Z roku na rok zauważyłam, że jest coraz mniej owadów zapylających. Rolnicy na swoich polach stosują zbyt dużo środków ochrony roślin. Nasz ogród miał być dla nich takim azylem. Miejscem, w którym owady znajdą schronienie, będą miały co jeść i gdzie się schować. Staram się, by ogród kwitł od wiosny do późnej jesieni, aby wszystkie zapylacze i inne małe stworzenia znalazły u nas pożywienie. W tym roku zbudowałam dla nich specjalne domki. Materiały nazbierałam w naszym ogrodzie. W zaschniętych pędach miskantów i innych traw będą rozmnażały się murarki, w sianku biedronki. Przechodząc kilka dni temu tuż obok postawionego domku z palet zauważyłam, że zamieszkują w nim biedronki i złootoki. Lubię podglądać przyrodę. Ma ona dla mnie ogromne znaczenie - podkreśla. 

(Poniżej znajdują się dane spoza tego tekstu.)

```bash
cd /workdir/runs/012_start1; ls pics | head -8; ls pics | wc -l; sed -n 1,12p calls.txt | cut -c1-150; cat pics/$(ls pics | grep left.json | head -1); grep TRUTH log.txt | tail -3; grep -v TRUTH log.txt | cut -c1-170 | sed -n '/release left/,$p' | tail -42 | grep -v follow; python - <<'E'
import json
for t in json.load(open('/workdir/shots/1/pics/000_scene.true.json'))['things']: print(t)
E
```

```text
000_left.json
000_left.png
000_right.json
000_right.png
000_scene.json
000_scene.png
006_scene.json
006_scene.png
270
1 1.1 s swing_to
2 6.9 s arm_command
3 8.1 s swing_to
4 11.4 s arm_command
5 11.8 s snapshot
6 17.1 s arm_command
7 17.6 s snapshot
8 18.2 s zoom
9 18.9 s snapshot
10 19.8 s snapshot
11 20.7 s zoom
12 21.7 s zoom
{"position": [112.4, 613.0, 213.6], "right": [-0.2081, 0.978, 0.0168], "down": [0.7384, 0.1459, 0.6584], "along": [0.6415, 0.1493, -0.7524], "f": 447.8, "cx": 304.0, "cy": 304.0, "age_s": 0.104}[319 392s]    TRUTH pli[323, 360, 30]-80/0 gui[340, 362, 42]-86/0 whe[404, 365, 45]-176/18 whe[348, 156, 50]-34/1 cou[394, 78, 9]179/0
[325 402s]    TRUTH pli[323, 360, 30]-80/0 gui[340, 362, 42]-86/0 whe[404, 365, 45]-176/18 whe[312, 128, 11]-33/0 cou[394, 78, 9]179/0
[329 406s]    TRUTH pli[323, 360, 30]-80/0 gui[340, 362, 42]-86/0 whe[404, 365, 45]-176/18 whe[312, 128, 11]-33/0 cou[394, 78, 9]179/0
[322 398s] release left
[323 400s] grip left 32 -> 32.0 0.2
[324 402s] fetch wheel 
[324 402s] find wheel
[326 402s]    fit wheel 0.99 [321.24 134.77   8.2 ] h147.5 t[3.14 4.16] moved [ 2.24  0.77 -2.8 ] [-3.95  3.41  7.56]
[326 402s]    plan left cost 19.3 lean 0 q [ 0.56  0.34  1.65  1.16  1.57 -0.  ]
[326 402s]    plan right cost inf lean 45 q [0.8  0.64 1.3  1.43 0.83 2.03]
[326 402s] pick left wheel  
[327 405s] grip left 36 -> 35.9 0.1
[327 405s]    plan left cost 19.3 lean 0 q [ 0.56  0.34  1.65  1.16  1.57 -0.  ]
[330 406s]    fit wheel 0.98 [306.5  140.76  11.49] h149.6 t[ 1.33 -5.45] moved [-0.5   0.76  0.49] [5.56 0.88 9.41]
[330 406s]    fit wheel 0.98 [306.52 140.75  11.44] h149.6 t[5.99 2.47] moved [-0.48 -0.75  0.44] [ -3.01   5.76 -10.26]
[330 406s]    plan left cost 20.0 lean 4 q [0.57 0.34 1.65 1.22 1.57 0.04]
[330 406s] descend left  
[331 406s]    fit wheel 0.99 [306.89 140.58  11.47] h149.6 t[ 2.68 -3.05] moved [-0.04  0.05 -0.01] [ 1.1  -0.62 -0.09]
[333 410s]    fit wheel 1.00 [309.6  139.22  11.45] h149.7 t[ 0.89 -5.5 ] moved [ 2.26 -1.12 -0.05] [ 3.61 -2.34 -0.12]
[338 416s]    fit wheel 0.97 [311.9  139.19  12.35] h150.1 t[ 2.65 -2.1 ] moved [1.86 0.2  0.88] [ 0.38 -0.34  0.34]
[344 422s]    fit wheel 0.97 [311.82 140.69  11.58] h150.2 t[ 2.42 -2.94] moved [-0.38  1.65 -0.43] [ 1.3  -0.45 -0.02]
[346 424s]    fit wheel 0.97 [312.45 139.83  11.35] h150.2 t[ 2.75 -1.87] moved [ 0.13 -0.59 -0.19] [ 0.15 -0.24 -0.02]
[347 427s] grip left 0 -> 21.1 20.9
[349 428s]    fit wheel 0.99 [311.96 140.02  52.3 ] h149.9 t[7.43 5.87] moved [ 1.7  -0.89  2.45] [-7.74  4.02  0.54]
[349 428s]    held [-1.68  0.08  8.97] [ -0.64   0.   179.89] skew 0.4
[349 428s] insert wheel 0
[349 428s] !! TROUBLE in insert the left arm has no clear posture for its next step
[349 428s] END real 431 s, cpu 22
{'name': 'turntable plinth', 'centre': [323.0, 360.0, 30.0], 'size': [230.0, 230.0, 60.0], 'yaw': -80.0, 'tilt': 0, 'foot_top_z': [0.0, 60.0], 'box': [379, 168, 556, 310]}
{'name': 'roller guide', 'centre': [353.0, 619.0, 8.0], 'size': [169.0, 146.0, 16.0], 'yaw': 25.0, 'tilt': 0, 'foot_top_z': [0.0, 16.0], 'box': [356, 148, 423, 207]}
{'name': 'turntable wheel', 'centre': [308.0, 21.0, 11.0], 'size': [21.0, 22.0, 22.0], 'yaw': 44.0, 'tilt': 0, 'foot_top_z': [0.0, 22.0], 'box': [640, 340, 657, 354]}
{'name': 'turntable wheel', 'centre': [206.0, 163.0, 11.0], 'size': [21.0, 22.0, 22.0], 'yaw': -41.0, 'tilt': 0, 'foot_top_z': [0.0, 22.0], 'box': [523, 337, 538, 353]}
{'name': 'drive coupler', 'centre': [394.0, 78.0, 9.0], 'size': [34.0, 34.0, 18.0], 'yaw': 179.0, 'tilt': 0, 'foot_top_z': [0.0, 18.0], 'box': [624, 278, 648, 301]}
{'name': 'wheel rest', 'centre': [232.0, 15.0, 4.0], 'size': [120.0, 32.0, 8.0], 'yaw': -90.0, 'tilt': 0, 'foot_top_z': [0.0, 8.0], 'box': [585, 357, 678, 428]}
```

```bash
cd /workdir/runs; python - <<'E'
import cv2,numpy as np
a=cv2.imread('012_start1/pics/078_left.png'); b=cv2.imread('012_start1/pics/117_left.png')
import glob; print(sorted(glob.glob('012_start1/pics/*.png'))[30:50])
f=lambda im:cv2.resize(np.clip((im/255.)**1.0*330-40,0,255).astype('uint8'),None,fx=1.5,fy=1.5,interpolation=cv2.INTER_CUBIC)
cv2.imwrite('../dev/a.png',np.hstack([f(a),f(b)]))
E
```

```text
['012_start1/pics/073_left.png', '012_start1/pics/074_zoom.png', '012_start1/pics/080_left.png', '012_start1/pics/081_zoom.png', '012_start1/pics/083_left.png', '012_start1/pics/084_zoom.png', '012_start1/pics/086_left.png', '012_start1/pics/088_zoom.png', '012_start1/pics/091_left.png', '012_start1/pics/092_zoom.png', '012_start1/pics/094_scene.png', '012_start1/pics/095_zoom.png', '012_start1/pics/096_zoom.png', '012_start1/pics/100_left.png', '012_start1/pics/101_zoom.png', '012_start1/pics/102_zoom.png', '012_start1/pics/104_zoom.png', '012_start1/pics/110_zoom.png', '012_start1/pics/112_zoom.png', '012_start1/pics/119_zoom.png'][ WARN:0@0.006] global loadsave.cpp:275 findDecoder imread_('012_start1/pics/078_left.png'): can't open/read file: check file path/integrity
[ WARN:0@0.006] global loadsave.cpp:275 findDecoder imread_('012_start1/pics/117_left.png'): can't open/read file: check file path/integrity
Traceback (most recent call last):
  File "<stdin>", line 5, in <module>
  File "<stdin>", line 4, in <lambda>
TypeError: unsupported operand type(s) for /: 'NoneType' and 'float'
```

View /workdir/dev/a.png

Odwrócone ceramiczne donice wypełnione w środku siankiem stanowią schronienie dla owadów. W dzikiej części ogrodu tuż za domem znajduje się kopczyk usypanych gałęzi. Nie znalazł się on tam przypadkiem.

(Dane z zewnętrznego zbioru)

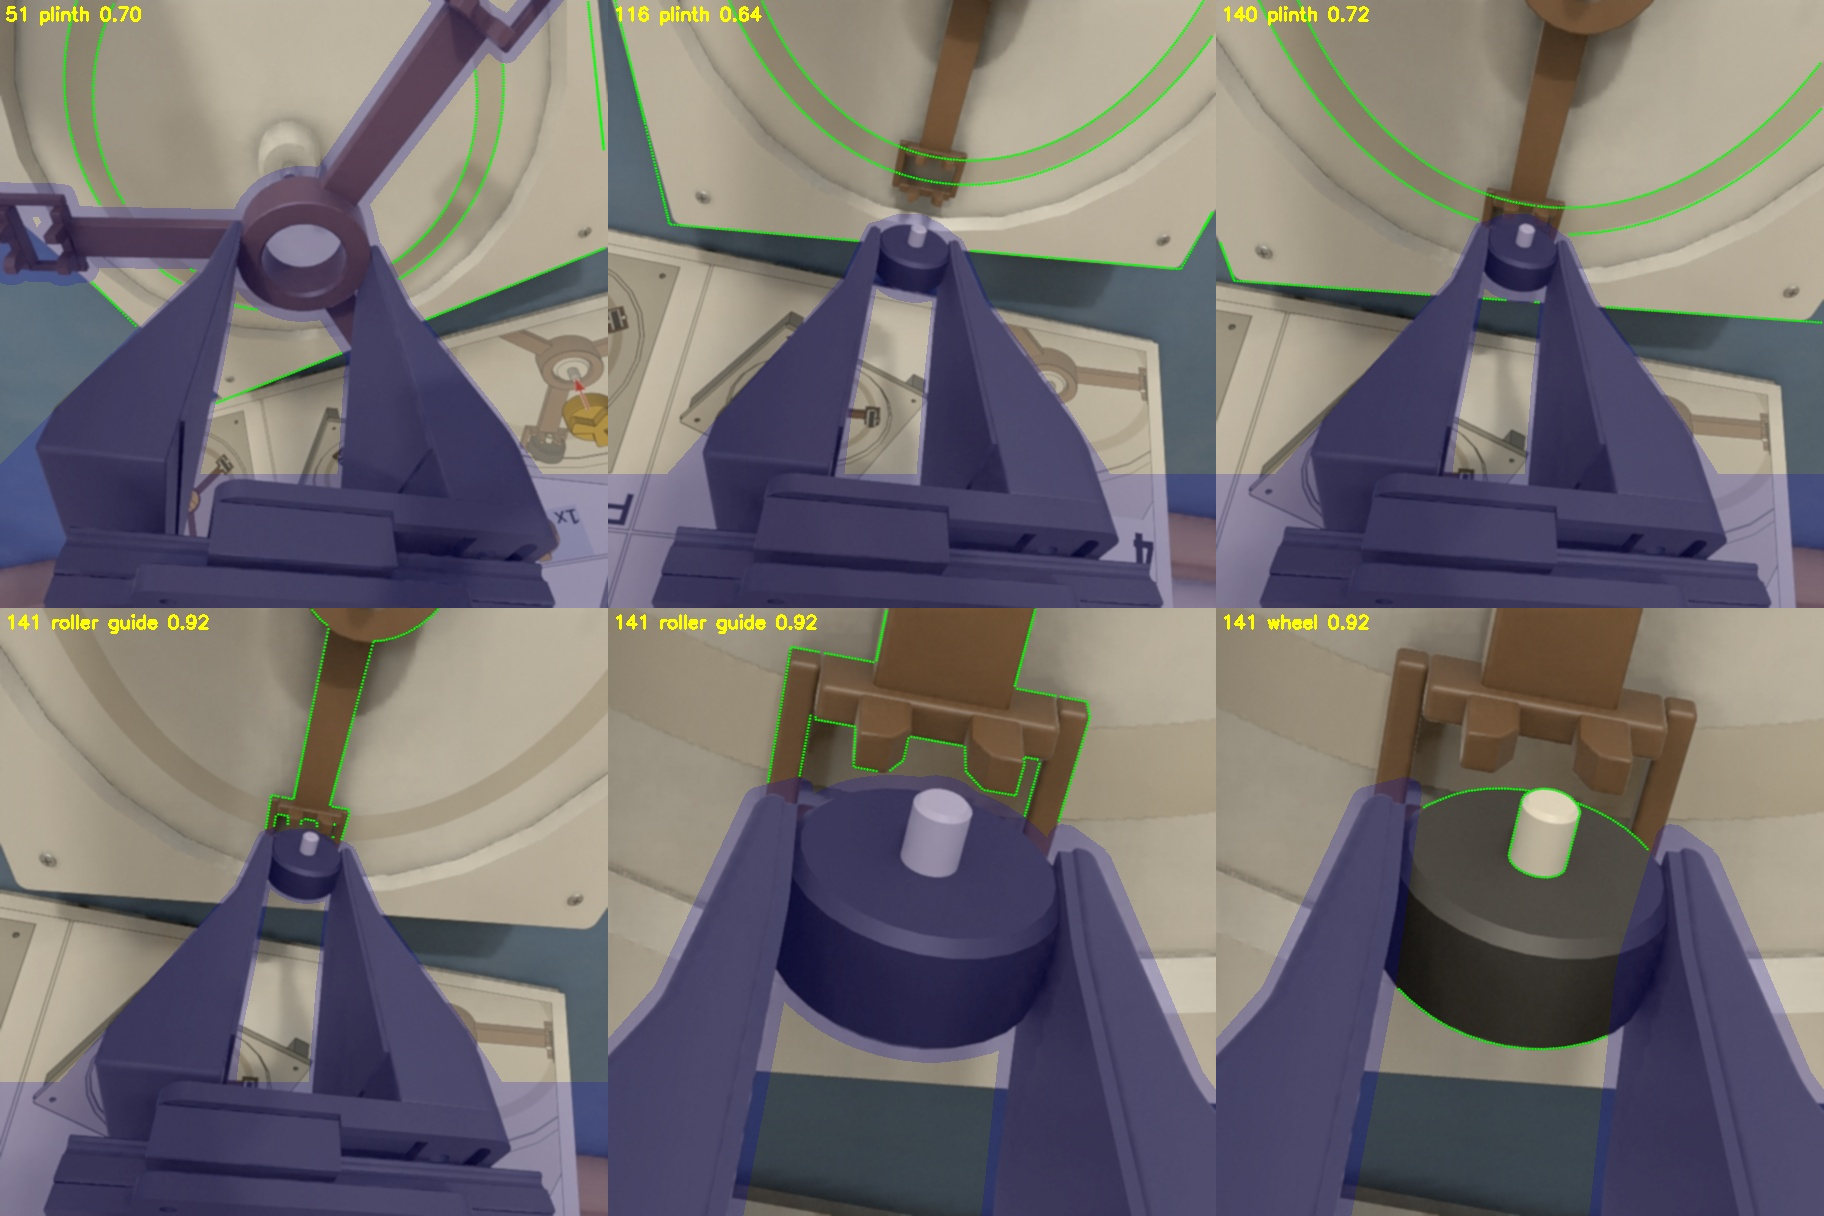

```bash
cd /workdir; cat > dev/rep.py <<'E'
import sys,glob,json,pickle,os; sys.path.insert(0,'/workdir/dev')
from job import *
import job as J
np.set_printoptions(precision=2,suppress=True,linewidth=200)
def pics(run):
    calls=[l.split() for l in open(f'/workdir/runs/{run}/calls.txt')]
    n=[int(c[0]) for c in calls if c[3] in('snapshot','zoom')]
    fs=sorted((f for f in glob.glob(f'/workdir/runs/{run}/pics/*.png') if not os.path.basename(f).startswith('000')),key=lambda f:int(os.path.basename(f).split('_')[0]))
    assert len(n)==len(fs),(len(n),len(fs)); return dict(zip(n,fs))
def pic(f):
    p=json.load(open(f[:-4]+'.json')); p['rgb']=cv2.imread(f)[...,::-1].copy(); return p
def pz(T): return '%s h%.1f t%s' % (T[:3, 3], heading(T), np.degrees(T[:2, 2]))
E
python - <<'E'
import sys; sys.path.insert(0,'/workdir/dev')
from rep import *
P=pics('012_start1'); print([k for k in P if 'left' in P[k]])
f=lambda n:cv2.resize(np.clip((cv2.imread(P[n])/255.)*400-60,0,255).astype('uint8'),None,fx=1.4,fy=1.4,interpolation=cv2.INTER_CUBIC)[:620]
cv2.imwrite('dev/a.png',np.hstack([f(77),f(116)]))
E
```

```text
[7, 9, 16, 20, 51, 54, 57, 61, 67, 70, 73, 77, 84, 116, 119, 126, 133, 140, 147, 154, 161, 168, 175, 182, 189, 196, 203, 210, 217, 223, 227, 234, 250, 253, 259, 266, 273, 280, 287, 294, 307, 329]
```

"W stercie gałęzi zamieszkują jeże. Właśnie teraz jesienią szukają schronienia na zimę. Drzew w naszym ogrodzie jest sporo. Wiosną wraz z mężem obcinaliśmy drzewa. Postanowiłam więc ułożyć je w jedno miejsce w ogrodzie. Okazało się, że mieszkające w ogrodzie i w pobliżu jeże zamieszkały wśród tych gałęzi. Dodatkowo na samym szczycie bytują ptaki, których również jest u nas dużo. Na leciwych już drzewach zawieszone są budki dla ptaków, a w centralnej części od tarasu stoi karmnik dla ptaków" – wyjaśnia.

Właścicielka ogrodu tak kocha zwierzęta, że z owocujących drzew nie zbiera wszystkich owoców. Pod orzechem włoskim przez całą zimę leżą orzechy. Są one zostawiane właśnie dla ptactwa. Część opadających z jabłoni owoców, gruszek, śliwek czy czereśni zostawia dla ptaków i pszczół. Dla kosów winogrono.

Jak mówi ogrodniczka: "Staram się, by każde żywe stworzenie niezależnie czy to jaszczurki, jeż, szpak lub kruk znalazły coś do jedzenia. Wyjątek stanowią sarny, które również podchodzą pod nasze ogrodzenie. Musieliśmy je założyć, gdyż z sąsiadującego lasu i pół przychodziło ich na prawdę sporo. Zjadały maliny i inne rośliny, które uprawiam w części za domem - dodaje.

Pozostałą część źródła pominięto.